For many years, the station had been the sister station of WCED, also licensed to DuBois. The station made its debut seven years after WCED first signed on. Like many FM stations that were part of an AM portfolio, this station made its debut as WCED-FM, simulcasting its AM sister for portions of the broadcast day, separating for a period during the day as part of a 1965 FCC mandate requiring combination AM/FM licensees to originate separate programming for at least half of the broadcast day.

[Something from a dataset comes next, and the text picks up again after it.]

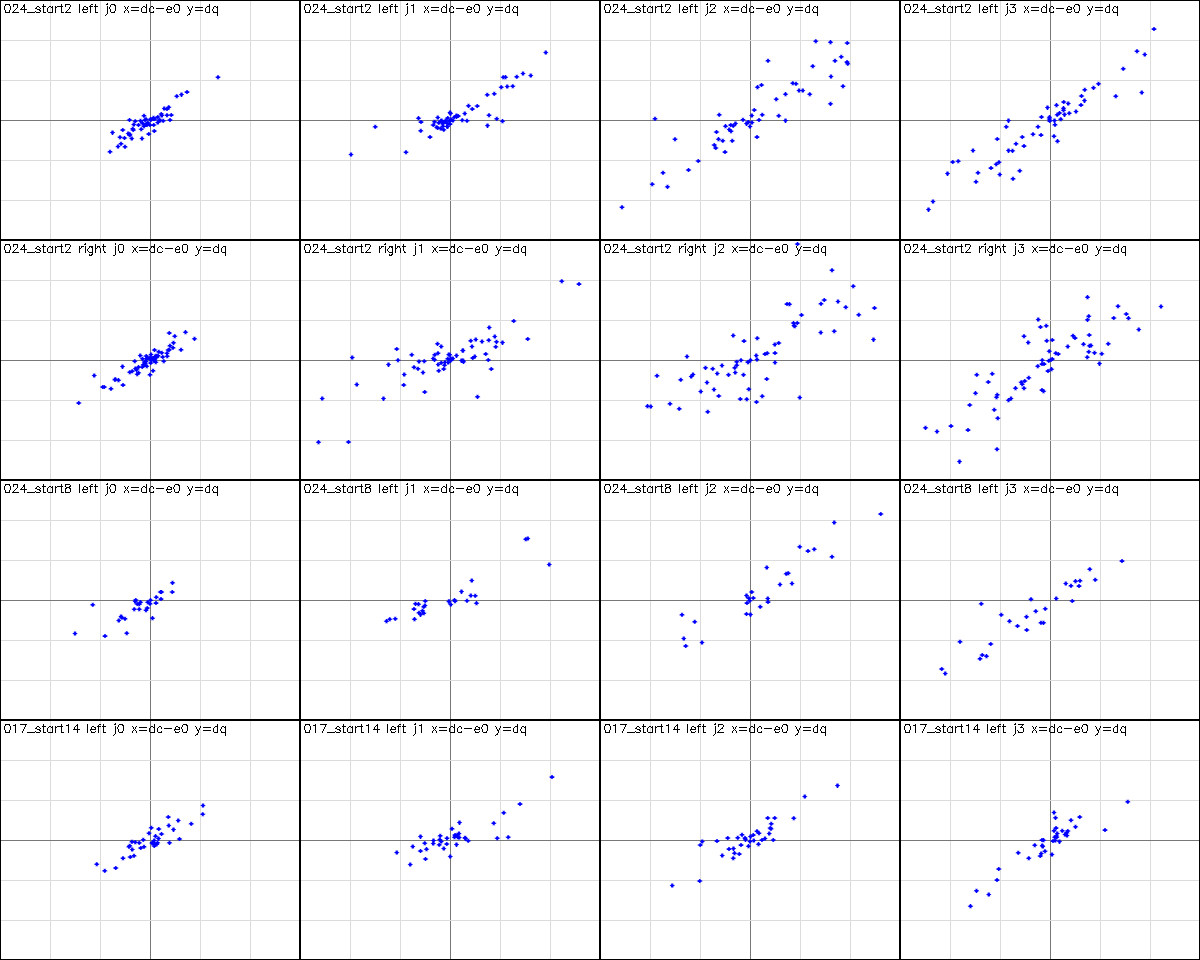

In 1981, the separate-programming rule was repealed by the FCC, but WCED-FM went the opposing direction and adopted the call letters WOWQ and the moniker Q102, becoming a fully independent station with its own programming. It began this identity initially with a Top 40 format, mostly automated. By 1988, the station had switched its format from Top 40 to country, and began putting live local DJs on during the daytime hours, with a satellite-delivered country music format programmed offsite from another location during the evening hours. Though the format had changed, the Q102 moniker was retained. It was at this time that the station had begun pretty much what it is today.

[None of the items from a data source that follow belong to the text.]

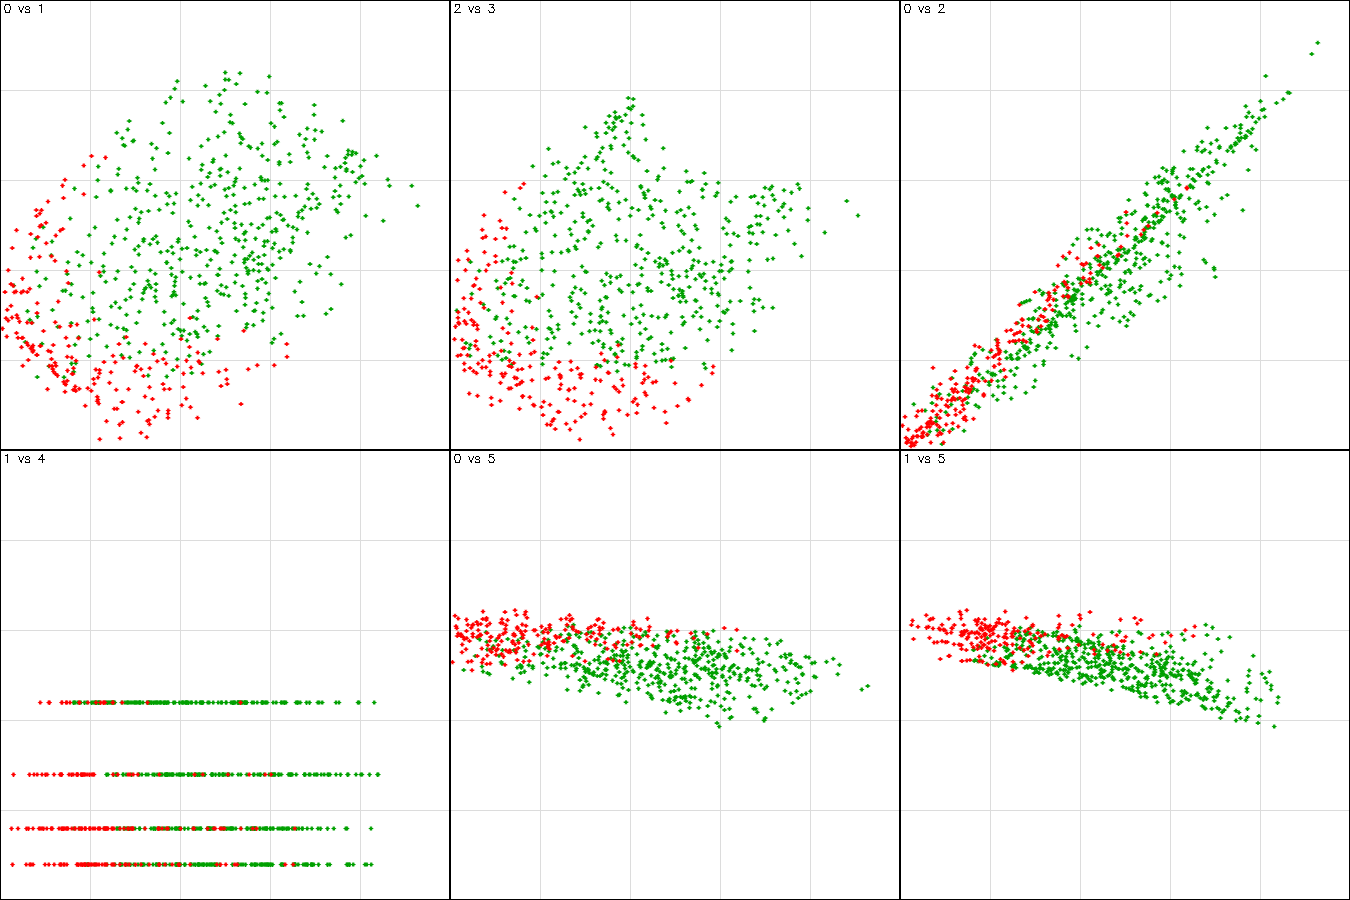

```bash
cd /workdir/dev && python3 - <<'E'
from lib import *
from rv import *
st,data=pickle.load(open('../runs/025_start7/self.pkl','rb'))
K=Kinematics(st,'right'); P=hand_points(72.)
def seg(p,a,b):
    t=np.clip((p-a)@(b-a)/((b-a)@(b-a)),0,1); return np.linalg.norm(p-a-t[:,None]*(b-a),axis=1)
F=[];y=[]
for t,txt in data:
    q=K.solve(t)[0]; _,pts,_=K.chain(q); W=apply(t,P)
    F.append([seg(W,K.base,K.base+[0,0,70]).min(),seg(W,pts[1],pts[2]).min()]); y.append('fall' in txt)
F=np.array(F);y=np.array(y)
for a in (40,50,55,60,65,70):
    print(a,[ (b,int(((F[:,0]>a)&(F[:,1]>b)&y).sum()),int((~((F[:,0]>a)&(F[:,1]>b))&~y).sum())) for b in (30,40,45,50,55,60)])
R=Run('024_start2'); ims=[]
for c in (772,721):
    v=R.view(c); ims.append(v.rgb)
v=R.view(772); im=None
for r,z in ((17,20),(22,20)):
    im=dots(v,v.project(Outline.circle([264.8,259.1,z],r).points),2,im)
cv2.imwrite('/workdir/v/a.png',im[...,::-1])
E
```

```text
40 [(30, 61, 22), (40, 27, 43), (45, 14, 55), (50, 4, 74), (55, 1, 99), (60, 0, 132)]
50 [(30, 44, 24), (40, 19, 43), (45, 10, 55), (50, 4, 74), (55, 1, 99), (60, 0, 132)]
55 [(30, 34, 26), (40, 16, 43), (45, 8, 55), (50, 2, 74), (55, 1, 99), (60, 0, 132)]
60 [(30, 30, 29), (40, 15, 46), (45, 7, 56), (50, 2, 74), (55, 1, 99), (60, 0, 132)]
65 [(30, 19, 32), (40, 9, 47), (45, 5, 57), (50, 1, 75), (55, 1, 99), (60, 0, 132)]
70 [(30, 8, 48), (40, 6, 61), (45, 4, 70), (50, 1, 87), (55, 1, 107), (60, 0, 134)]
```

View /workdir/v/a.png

WOWQ and WCED were also two of the very first stations in the U.S. to use hard-disk audio storage technology in the early 1990s, developed by Computer Concepts Corporation.
Sale to Vox Media
Tri-County Broadcasting, a subsidiary of Oil City, Pennsylvania-based Derrick Publishing (which publishes the Oil City Derrick and the Clarion News daily newspapers), had owned WCED and WOWQ since its inception in 1948. Company president E. Michael Boyle decided to sell both stations to Vox Media in 1999.

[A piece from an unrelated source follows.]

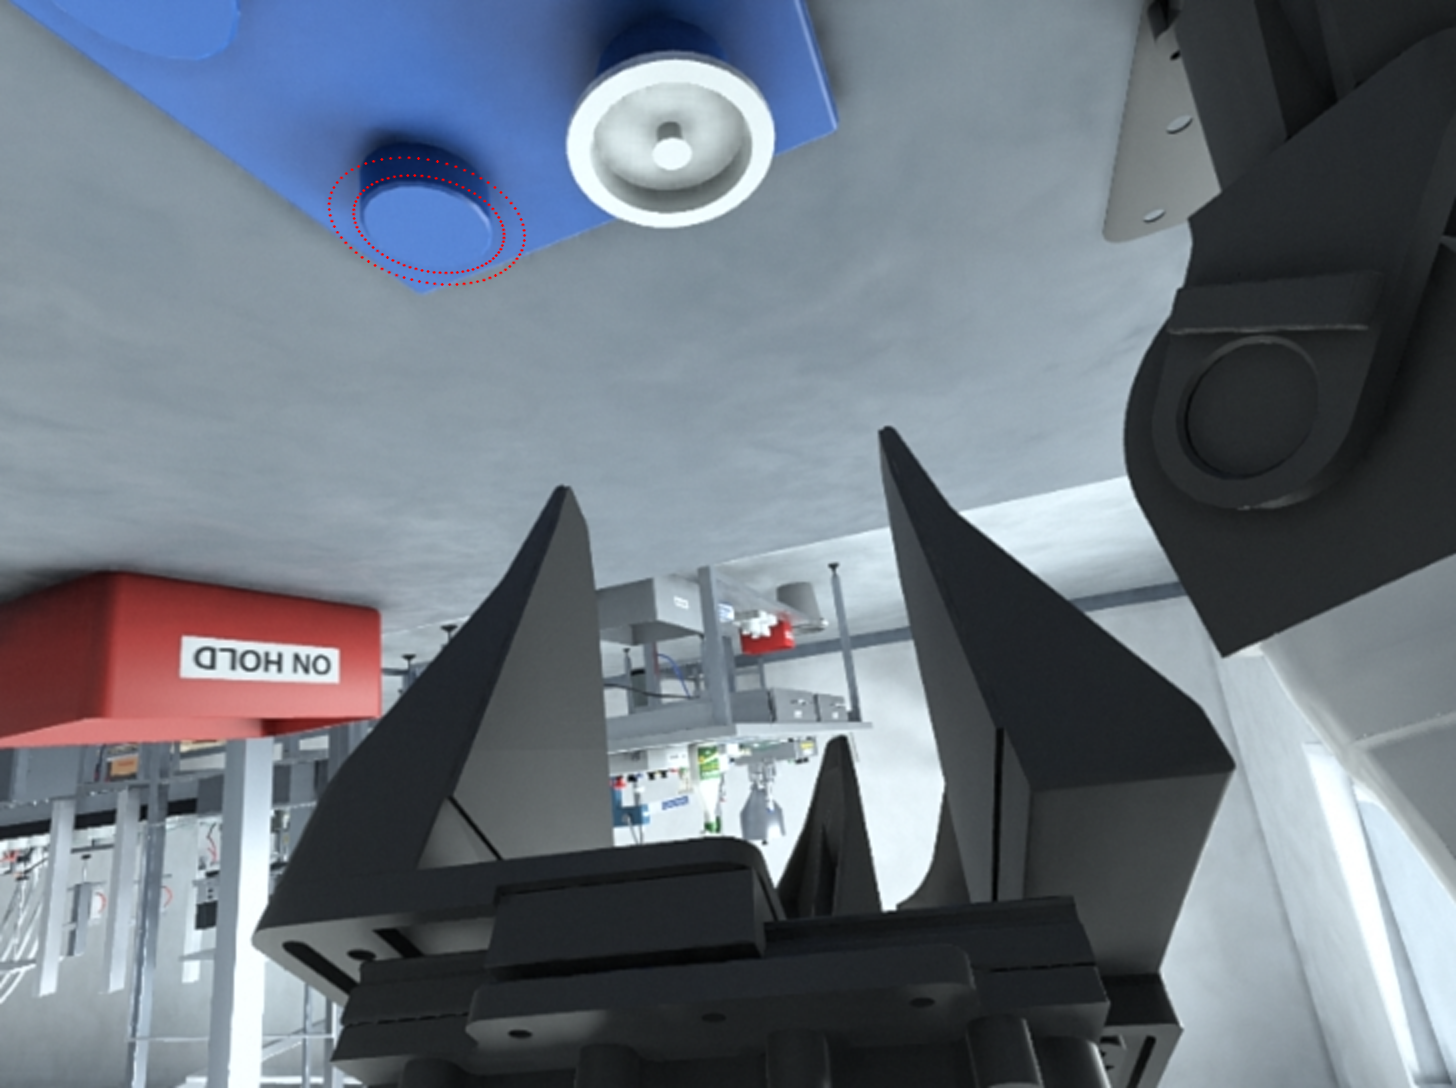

Upon acquisition, Vox Media changed WOWQ's call letters to WMOU-FM in December 2000 and adopted the moniker "Moo 102", though it maintained the popular country music format. The move was made to presumably create the same top-of-mind-recall generated by its competitors in Altoona, whose stations were branded as "Froggy". Vox Media then decided to put both WOWQ and WCED up for sale, with WOWQ being sold in October 2001 to First Media Radio, LLC, for $4.2 million. WCED would be spun off to another owner five years later.
Q102 returns
Shortly after the acquisition by First Media, the station reverted to the Q102 moniker and moved out of its longtime home at 80 North Park Place on the outskirts of DuBois. The station then moved to a new building shared with the DuBois news office of Johnstown NBC affiliate WJAC-TV, where it remains today. Effective January 3, 2017, First Media sold WIFT, WCPA, WQYX, WZDB, and WZDD to Southern Belle, LLC for $4.5 million.
Bigfoot Country
On May 30, 2017, WOWQ rebranded as "Bigfoot Country 102.1 & 101.3", in part reflecting a new simulcast with WKFT (101.3 FM) in Strattanville; the call sign was changed to WIFT.[2] WKFT broke from the simulcast with WIFT in September 2023 to begin simulcasting a classic country format, "Bigfoot Legends", with WWCH.[3]